The vaccine has the potential to make a big difference in the lives of families around the developing world. In India alone, we could prevent tens of thousands of deaths, not to mention nearly 300,000 hospitalizations and more than 300,000 doctor visits, which amounts to savings of over US$20 million in medical costs.

Based on your experiences, what is your hope for India and the rotavirus vaccination?

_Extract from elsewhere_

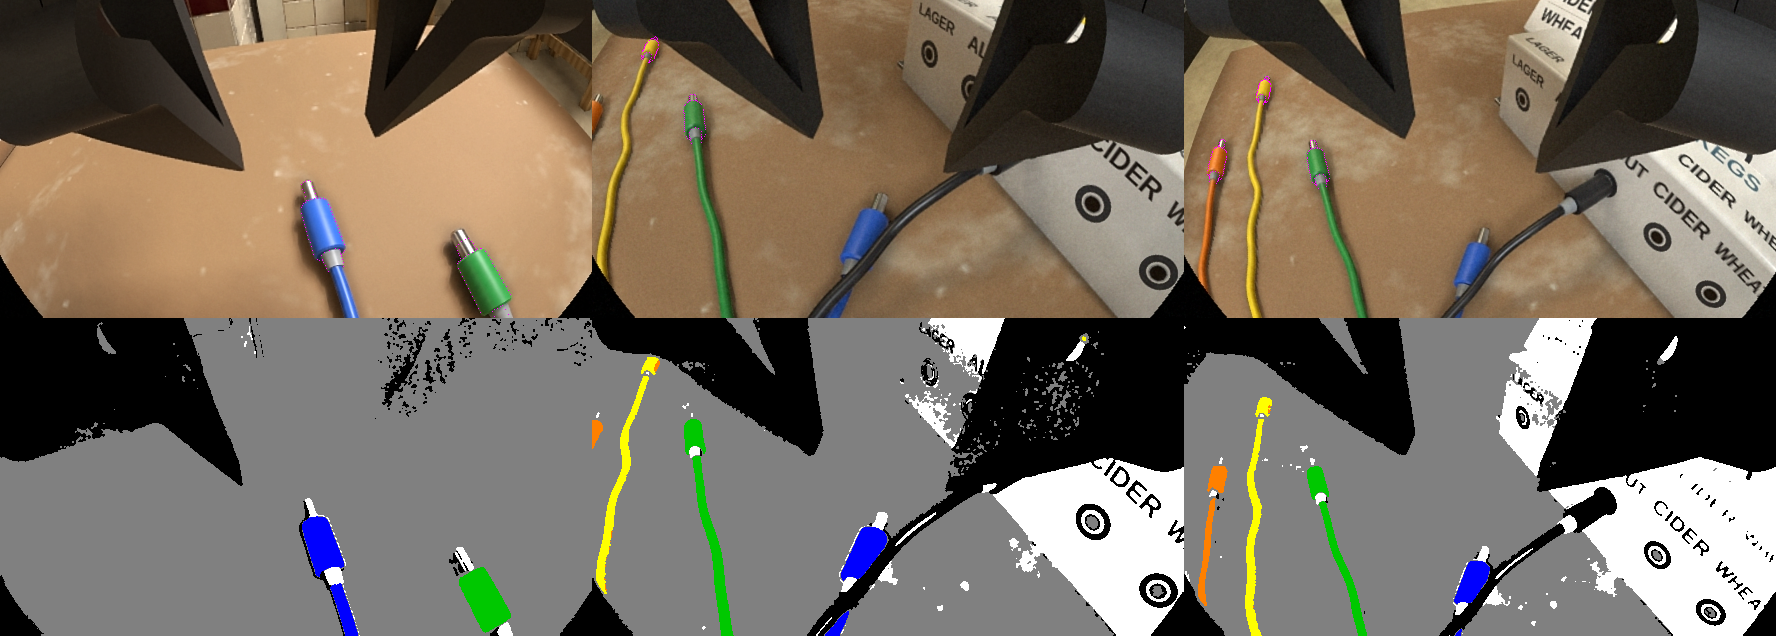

As a medical student in India in the 60s I saw children dying of diarrhea every day. Over the years, we were fortunate enough to develop powerful treatments like ORT, which helped to reduce the number of diarrheal deaths per year from 5 million in 1980 to less than a million now. However, more than 700,000 children continue to die from diarrhea annually because they don’t get the necessary treatment on time. Rotavirus is the leading cause of these diarrheal deaths, and it is a tragedy to see a child die from rotavirus when we have such a powerful weapon to combat this disease. It is my sincere hope that every child in India will soon have access to this life-saving vaccine.

 

Mathuram Santosham, MD, MPH, is Co-Chair of the ROTA Council and Professor of Pediatrics and International Health at Johns Hopkins University. He also serves as Director of the Center for American Indian Health, Director of the International Center for Maternal and Neonatal Health, and a Senior Advisor at IVAC.